請求項１ないし５のいずれか１項に記載のポリペプチドを含む組成物。
セルラーゼ、エンド−アラビナーゼ、ラムノガラクツロナーゼまたはポリガラクツロナーゼ活性を有するポリペプチドをさらに含む請求項１６記載の組成物。
植物またはキシラン含有材料を処理する方法であって、材料を請求項１ないし５のいずれか１項に記載のポリペプチドあるいは請求項１６または１７に記載の組成物と接触させることを特徴とする方法。
処理が、材料中のキシランを分解、加水分解または修飾し、あるいは植物細胞壁を分解または修飾することを特徴とする請求項１８記載の方法。
処理が、キシロピラノシルまたはβ−Ｄ−キシランサブユニットの開裂を特徴とし、そして／あるいは材料が植物、植物パルプ、植物抽出物または可食性食糧またはそのための成分を含むものである、請求項１８または１９に記載の方法。

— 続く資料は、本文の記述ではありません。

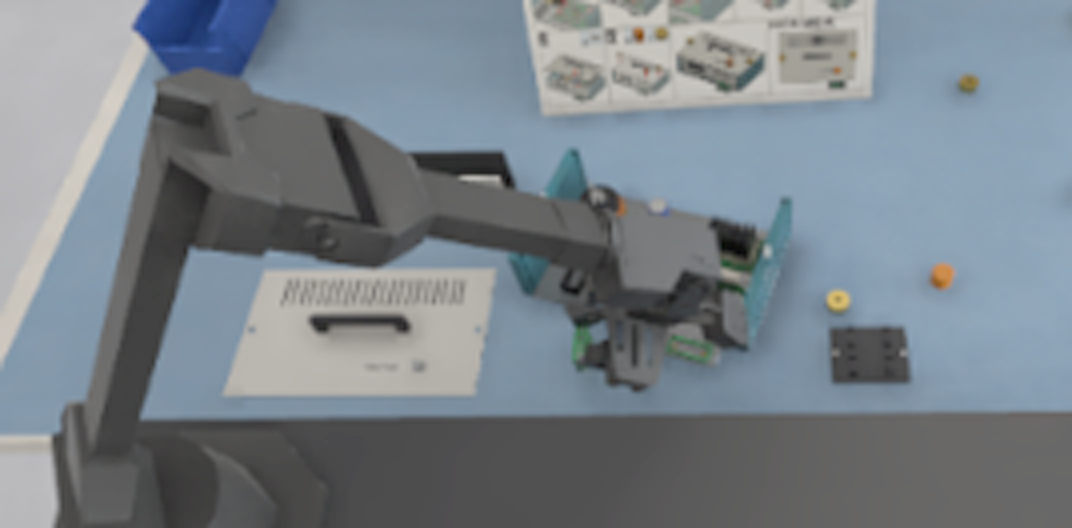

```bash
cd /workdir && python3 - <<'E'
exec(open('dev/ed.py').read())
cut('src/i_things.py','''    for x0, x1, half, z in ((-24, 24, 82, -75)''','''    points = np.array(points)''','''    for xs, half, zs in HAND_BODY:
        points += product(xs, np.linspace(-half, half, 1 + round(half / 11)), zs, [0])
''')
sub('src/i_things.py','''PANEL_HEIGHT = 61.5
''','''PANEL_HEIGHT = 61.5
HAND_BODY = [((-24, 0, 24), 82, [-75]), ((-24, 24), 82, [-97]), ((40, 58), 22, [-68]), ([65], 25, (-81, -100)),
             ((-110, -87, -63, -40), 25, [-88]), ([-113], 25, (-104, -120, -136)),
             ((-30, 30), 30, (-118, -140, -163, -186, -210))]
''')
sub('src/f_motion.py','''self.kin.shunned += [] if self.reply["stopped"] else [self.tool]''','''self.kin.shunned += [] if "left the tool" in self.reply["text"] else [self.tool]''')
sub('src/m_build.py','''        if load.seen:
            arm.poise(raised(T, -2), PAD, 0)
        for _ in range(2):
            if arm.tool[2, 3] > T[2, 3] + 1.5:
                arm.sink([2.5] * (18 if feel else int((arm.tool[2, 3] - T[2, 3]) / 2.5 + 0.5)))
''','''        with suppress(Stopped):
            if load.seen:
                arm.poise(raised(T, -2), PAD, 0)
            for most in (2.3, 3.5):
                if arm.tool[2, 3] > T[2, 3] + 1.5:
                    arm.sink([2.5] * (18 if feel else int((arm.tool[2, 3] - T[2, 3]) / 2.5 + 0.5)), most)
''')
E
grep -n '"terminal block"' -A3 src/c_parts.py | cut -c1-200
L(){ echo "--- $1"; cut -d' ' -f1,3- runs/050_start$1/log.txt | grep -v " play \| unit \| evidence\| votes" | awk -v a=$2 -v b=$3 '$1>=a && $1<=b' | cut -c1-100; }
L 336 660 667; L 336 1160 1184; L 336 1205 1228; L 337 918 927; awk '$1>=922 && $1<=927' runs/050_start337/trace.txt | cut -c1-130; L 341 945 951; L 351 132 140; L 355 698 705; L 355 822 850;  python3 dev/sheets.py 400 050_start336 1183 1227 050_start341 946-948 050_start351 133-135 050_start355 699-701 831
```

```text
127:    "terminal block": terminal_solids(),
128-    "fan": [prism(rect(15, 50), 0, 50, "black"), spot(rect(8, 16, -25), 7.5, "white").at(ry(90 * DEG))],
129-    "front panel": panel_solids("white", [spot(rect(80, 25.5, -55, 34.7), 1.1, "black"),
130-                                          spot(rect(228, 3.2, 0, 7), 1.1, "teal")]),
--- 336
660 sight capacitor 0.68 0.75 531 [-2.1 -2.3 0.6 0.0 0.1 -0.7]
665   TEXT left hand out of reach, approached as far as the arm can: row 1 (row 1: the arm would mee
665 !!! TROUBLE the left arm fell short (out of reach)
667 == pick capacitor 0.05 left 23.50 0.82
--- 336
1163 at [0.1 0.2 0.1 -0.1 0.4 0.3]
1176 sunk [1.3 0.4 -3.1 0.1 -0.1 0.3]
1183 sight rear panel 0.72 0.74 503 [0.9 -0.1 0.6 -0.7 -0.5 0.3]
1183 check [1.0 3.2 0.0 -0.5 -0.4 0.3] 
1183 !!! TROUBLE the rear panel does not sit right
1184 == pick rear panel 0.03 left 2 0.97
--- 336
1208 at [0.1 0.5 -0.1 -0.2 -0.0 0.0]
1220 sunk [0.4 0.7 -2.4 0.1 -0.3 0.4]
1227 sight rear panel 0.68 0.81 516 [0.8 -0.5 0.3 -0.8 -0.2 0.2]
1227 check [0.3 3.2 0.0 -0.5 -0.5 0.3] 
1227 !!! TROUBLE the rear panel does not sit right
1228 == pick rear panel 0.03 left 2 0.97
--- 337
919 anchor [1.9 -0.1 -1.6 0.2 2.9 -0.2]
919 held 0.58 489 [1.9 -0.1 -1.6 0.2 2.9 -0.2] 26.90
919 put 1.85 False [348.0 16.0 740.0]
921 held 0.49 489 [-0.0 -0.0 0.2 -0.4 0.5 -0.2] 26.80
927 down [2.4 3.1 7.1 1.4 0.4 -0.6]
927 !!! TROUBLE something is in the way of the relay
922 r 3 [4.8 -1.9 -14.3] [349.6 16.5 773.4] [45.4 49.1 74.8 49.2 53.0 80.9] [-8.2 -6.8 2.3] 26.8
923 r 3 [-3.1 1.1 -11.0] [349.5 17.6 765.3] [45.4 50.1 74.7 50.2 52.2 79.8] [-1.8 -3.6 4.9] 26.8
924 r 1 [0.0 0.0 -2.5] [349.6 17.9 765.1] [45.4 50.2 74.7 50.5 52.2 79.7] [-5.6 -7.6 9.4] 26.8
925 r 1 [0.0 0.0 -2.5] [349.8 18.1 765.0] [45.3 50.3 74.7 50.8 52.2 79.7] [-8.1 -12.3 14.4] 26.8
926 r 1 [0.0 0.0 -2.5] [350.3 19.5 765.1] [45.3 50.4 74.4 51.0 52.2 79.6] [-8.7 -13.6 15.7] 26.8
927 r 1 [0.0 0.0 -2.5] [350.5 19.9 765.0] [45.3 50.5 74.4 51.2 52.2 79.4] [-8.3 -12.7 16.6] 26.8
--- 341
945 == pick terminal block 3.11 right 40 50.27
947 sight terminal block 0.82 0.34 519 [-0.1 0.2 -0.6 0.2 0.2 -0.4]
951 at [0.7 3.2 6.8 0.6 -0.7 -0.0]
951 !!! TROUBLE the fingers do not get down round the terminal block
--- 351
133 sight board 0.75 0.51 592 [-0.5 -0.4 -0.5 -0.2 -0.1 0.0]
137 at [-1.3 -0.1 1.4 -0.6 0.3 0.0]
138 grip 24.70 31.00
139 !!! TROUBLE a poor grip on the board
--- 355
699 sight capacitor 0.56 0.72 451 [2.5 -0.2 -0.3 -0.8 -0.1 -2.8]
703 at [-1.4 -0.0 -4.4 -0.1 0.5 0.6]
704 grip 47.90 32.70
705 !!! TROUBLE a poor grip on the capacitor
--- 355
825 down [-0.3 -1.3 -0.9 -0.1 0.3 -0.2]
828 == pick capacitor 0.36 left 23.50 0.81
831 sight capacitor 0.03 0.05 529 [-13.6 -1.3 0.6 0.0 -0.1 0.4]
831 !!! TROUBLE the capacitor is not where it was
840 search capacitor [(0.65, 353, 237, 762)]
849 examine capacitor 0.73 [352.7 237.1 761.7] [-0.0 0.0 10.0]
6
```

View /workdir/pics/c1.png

材料の粘度を低下させ、材料に含まれるキシランを分解または加水分解し、あるいは材料の清澄度またはろ過性を改善する、請求項１８ないし２０のいずれかに記載の方法。
植物性材料の処理、ろ過性の改善および／またはキシラン含有液体の粘度の低下、ビール、ワインまたは果実もしくは野菜ジュースのろ過性または清澄度の改善、農業残さの加水分解、製紙における材料（例えば、紙を含有）のリサイクリング、食糧の増粘および／またはコーヒー、植物油もしくはデンプンの抽出、植物パルプ、ジュースまたは抽出物の処理、パンのローフの体積、パンの品質の改善、あるいはドウの粘着性の低減方法における、請求項１ないし５のいずれか１項に記載のポリペプチドあるいは請求項１６または１７記載の組成物の使用。
請求項１ないし５のいずれか１項に記載のポリペプチドを含む（動物）飼料、食品または食糧。
醸造、ビールまたはワイン製造、蒸留、リサイクリング、生物メタン化、皮革処理、製紙、果実または野菜ジュースまたは抽出物の処理、織物の処理または製造、パン焼きまたは製パン、花のバルブの処理、食品、食糧または動物飼料の製造における請求項１ないし５のいずれかに記載のポリペプチドの使用。
アルコール飲料、パン、ドウまたは茶である請求項２３記載の食品
または食糧。
請求項１２ないし１４のいずれかに記載の細胞を含む、トランスジェニック植物またはその一部。